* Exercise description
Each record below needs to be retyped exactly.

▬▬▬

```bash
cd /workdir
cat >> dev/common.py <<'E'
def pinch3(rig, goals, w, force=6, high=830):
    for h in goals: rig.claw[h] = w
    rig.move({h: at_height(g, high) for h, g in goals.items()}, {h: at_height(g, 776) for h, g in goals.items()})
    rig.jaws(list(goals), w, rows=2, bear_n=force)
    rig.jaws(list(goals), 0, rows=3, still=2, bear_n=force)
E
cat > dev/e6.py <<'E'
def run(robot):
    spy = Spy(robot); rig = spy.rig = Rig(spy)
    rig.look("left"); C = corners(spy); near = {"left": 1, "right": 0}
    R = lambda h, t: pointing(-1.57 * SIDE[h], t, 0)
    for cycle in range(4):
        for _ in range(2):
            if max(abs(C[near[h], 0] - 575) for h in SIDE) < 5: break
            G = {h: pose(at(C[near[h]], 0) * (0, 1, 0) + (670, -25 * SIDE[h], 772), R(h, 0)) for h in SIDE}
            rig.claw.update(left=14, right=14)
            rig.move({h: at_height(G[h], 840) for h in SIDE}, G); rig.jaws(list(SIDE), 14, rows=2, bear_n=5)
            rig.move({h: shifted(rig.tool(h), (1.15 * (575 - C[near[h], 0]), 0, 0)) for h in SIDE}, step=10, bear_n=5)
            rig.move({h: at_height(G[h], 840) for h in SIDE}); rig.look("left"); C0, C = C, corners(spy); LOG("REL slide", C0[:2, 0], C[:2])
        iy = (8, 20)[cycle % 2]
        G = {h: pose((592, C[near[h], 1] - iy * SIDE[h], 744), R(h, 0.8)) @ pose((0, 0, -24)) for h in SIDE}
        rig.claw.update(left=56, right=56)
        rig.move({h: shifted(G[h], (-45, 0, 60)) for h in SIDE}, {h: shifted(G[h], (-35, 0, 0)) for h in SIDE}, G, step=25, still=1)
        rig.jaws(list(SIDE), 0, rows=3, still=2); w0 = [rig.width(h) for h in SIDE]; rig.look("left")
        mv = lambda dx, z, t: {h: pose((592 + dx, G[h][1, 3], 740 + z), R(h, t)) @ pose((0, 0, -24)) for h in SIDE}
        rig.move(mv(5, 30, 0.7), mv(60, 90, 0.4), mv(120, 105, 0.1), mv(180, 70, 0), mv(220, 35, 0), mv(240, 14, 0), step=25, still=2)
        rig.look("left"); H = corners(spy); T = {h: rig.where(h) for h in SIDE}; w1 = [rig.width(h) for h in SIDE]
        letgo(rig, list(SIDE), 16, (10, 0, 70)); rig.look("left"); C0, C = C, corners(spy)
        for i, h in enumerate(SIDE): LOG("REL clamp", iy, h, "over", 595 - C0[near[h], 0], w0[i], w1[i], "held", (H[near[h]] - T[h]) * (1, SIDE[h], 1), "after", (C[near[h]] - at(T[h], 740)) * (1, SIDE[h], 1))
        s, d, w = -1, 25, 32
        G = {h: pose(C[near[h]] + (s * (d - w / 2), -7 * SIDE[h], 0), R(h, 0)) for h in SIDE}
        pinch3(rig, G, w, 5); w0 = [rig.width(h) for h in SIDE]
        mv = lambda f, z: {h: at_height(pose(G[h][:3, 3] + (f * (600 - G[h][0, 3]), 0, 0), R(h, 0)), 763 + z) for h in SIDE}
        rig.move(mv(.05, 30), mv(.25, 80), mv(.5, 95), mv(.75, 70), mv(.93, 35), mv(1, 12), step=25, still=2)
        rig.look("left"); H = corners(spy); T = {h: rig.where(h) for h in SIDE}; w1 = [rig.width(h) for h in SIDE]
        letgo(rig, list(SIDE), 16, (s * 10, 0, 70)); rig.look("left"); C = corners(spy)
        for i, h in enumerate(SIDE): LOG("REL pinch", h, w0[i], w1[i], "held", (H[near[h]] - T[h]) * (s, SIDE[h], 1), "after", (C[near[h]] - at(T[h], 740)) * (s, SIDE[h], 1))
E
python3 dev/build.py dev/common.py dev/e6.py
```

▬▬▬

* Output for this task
```bash
cd /workdir
cat >> dev/common.py <<'E'
def pinch3(rig, goals, w, force=6, high=830):
    for h in goals: rig.claw[h] = w
    rig.move({h: at_height(g, high) for h, g in goals.items()}, {h: at_height(g, 776) for h, g in goals.items()})
    rig.jaws(list(goals), w, rows=2, bear_n=force)
    rig.jaws(list(goals), 0, rows=3, still=2, bear_n=force)
E
cat > dev/e6.py <<'E'
def run(robot):
    spy = Spy(robot); rig = spy.rig = Rig(spy)
    rig.look("left"); C = corners(spy); near = {"left": 1, "right": 0}
    R = lambda h, t: pointing(-1.57 * SIDE[h], t, 0)
    for cycle in range(4):
        for _ in range(2):
            if max(abs(C[near[h], 0] - 575) for h in SIDE) < 5: break
            G = {h: pose(at(C[near[h]], 0) * (0, 1, 0) + (670, -25 * SIDE[h], 772), R(h, 0)) for h in SIDE}
            rig.claw.update(left=14, right=14)
            rig.move({h: at_height(G[h], 840) for h in SIDE}, G); rig.jaws(list(SIDE), 14, rows=2, bear_n=5)
            rig.move({h: shifted(rig.tool(h), (1.15 * (575 - C[near[h], 0]), 0, 0)) for h in SIDE}, step=10, bear_n=5)
            rig.move({h: at_height(G[h], 840) for h in SIDE}); rig.look("left"); C0, C = C, corners(spy); LOG("REL slide", C0[:2, 0], C[:2])
        iy = (8, 20)[cycle % 2]
        G = {h: pose((592, C[near[h], 1] - iy * SIDE[h], 744), R(h, 0.8)) @ pose((0, 0, -24)) for h in SIDE}
        rig.claw.update(left=56, right=56)
        rig.move({h: shifted(G[h], (-45, 0, 60)) for h in SIDE}, {h: shifted(G[h], (-35, 0, 0)) for h in SIDE}, G, step=25, still=1)
        rig.jaws(list(SIDE), 0, rows=3, still=2); w0 = [rig.width(h) for h in SIDE]; rig.look("left")
        mv = lambda dx, z, t: {h: pose((592 + dx, G[h][1, 3], 740 + z), R(h, t)) @ pose((0, 0, -24)) for h in SIDE}
        rig.move(mv(5, 30, 0.7), mv(60, 90, 0.4), mv(120, 105, 0.1), mv(180, 70, 0), mv(220, 35, 0), mv(240, 14, 0), step=25, still=2)
        rig.look("left"); H = corners(spy); T = {h: rig.where(h) for h in SIDE}; w1 = [rig.width(h) for h in SIDE]
        letgo(rig, list(SIDE), 16, (10, 0, 70)); rig.look("left"); C0, C = C, corners(spy)
        for i, h in enumerate(SIDE): LOG("REL clamp", iy, h, "over", 595 - C0[near[h], 0], w0[i], w1[i], "held", (H[near[h]] - T[h]) * (1, SIDE[h], 1), "after", (C[near[h]] - at(T[h], 740)) * (1, SIDE[h], 1))
        s, d, w = -1, 25, 32
        G = {h: pose(C[near[h]] + (s * (d - w / 2), -7 * SIDE[h], 0), R(h, 0)) for h in SIDE}
        pinch3(rig, G, w, 5); w0 = [rig.width(h) for h in SIDE]
        mv = lambda f, z: {h: at_height(pose(G[h][:3, 3] + (f * (600 - G[h][0, 3]), 0, 0), R(h, 0)), 763 + z) for h in SIDE}
        rig.move(mv(.05, 30), mv(.25, 80), mv(.5, 95), mv(.75, 70), mv(.93, 35), mv(1, 12), step=25, still=2)
        rig.look("left"); H = corners(spy); T = {h: rig.where(h) for h in SIDE}; w1 = [rig.width(h) for h in SIDE]
        letgo(rig, list(SIDE), 16, (s * 10, 0, 70)); rig.look("left"); C = corners(spy)
        for i, h in enumerate(SIDE): LOG("REL pinch", h, w0[i], w1[i], "held", (H[near[h]] - T[h]) * (s, SIDE[h], 1), "after", (C[near[h]] - at(T[h], 740)) * (s, SIDE[h], 1))
E
python3 dev/build.py dev/common.py dev/e6.py
```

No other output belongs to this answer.